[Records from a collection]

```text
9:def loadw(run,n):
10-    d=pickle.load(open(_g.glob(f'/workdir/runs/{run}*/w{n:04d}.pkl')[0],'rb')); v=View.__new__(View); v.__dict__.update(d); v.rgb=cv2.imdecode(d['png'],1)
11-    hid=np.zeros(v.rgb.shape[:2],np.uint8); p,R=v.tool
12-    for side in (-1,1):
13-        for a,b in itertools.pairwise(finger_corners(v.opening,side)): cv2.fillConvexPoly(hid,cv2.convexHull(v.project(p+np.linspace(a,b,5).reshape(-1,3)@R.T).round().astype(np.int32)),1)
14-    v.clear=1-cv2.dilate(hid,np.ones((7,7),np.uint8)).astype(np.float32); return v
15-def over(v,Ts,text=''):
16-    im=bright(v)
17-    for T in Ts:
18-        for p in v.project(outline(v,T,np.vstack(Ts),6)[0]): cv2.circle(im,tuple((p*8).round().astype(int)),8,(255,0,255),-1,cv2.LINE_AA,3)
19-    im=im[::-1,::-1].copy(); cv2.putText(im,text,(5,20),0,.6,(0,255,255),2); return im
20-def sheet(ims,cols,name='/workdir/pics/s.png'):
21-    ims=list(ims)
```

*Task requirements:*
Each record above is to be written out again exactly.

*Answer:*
```text
9:def loadw(run,n):
10-    d=pickle.load(open(_g.glob(f'/workdir/runs/{run}*/w{n:04d}.pkl')[0],'rb')); v=View.__new__(View); v.__dict__.update(d); v.rgb=cv2.imdecode(d['png'],1)
11-    hid=np.zeros(v.rgb.shape[:2],np.uint8); p,R=v.tool
12-    for side in (-1,1):
13-        for a,b in itertools.pairwise(finger_corners(v.opening,side)): cv2.fillConvexPoly(hid,cv2.convexHull(v.project(p+np.linspace(a,b,5).reshape(-1,3)@R.T).round().astype(np.int32)),1)
14-    v.clear=1-cv2.dilate(hid,np.ones((7,7),np.uint8)).astype(np.float32); return v
15-def over(v,Ts,text=''):
16-    im=bright(v)
17-    for T in Ts:
18-        for p in v.project(outline(v,T,np.vstack(Ts),6)[0]): cv2.circle(im,tuple((p*8).round().astype(int)),8,(255,0,255),-1,cv2.LINE_AA,3)
19-    im=im[::-1,::-1].copy(); cv2.putText(im,text,(5,20),0,.6,(0,255,255),2); return im
20-def sheet(ims,cols,name='/workdir/pics/s.png'):
21-    ims=list(ims)
```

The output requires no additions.